The aerial survey undertaken by MDI in 20225 highlighted numerous areas of magnetic and gravity features interpreted to be large "blind" batholithic granites which contain iron sulphide mineralisation. An internal review of the geophysical surveys highlighted that the gravity and magnetic features appear to extend from the basement geology (Red sediments, metamorphic sediments and schists) into the overlying unmetamorphosed and structurally unchanged Georgina basins sand/silt and limestones. Southern Geoscience has been given the task of downloading the open file SEEBASE survey which is a NT Government survey that takes into account geological mapping, regional and local geophysical surveys, be that IP, magnetics, gravity or seismic surveys, both 2D and 3D, deep petroleum well, shallower water wells along with government funded drilling to ascertain the depth of the recent (approximately 500Ma) cover over the greater Georgina Basin.

This SEEBASE survey has been downloaded and a 3D model generated to ascertain the base of the Georgina Basin/underlying basement lithologies. Figure 5 shows a 3D representation of the Georgina Basin/underlying basement contact and, as can be seen, most of the basement contact within the tenure owned by MDI is within 500m of the current land surface. The next step is to collate all of the open file drilling data along with open file Seismic data in the region and correlate this SEEBASE surface to validate its surface.

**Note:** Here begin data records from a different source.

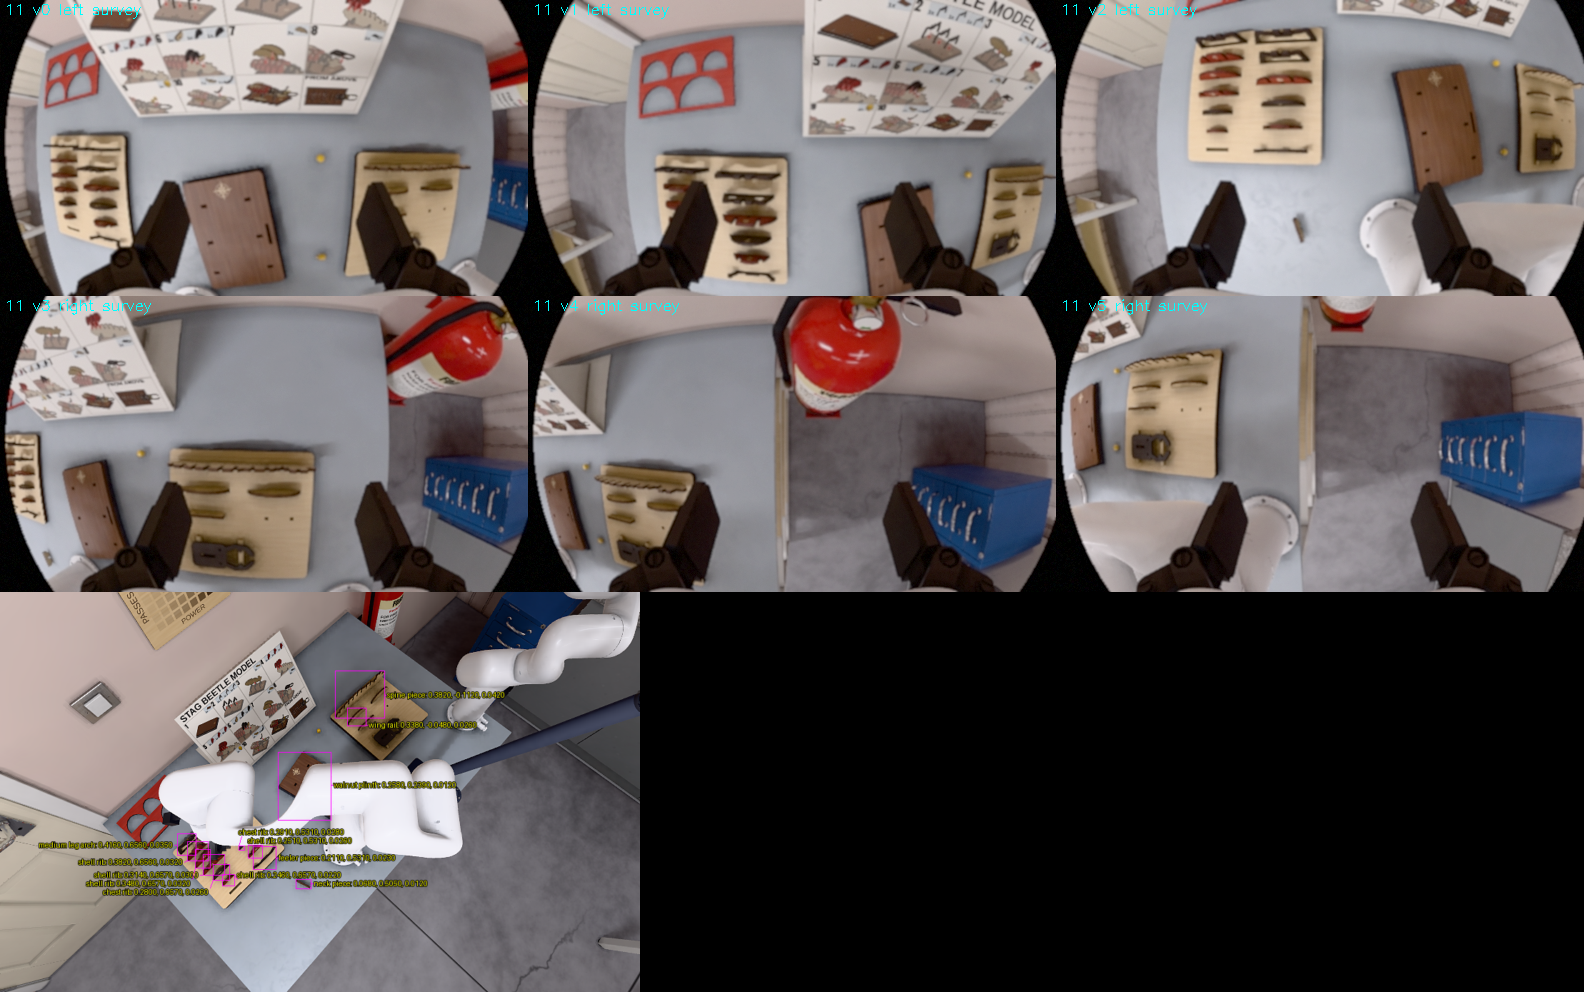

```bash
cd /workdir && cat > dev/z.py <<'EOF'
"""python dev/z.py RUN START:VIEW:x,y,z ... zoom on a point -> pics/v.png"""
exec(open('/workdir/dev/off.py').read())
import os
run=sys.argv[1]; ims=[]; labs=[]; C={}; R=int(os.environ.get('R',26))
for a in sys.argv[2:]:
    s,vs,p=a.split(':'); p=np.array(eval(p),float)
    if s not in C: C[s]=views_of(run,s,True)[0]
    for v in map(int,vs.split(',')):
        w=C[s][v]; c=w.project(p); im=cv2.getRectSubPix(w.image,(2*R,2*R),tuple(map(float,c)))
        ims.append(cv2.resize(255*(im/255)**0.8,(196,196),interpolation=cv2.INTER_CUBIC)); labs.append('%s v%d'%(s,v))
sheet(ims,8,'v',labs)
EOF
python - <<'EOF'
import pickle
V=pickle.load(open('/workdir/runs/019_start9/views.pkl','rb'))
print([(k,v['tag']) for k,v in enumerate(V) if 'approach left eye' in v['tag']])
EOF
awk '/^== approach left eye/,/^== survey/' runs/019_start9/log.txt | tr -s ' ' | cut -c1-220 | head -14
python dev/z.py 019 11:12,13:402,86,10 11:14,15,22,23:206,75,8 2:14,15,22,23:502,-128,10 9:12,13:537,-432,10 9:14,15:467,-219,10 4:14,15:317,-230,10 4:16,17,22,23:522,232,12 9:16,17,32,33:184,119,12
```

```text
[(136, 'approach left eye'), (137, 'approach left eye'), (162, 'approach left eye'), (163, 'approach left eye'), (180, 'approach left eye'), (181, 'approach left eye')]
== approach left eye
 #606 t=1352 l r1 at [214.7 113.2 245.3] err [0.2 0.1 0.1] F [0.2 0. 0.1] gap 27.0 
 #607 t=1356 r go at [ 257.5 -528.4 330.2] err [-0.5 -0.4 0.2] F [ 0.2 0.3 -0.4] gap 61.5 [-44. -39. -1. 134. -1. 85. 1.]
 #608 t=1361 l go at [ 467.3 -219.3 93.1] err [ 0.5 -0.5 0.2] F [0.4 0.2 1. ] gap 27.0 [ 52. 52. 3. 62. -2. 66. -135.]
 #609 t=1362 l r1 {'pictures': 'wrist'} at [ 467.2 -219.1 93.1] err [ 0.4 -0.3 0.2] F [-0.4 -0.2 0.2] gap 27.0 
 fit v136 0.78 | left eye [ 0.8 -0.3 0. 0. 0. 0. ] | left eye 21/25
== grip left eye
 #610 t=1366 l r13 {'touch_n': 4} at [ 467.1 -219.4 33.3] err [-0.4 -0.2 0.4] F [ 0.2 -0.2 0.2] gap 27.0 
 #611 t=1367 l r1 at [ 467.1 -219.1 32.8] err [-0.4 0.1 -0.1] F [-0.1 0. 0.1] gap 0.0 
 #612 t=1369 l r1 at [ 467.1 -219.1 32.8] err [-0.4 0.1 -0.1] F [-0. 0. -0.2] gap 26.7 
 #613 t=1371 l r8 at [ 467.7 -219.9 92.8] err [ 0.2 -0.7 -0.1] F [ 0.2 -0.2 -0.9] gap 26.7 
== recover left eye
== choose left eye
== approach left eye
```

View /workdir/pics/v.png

Once this has been done, the aerial survey undertaken by MDI will be remodeled using this basement/basin isosurface as a hard boundary to ascertain if the gravity and or magnetic features are present within the basin cover or the basement geology. This will produce Total Magnetic Intensity and spherical Cap Bouguer gravity 3D models and once this has been done, the priority targets will be ascertained and cross referenced with known drill holes in the vicinity to ascertain if the anomalies are due to batholitic granites which can then be ranked lower or are due to an unknown source which could potentially be IOCG mineralisation. The unconformity between the overlying Helen Springs Volcanics and Neo-Proterozoic basement rocks was intersected in all four of MDIs holes ranging from 220m to 300m down hole.

These four boundaries will be used to validate the SEEBASE survey, and if they do differ, will be used as a hard point whereby the SEEBASE survey can be updated to reflect the correct depth of basin cover at that point data.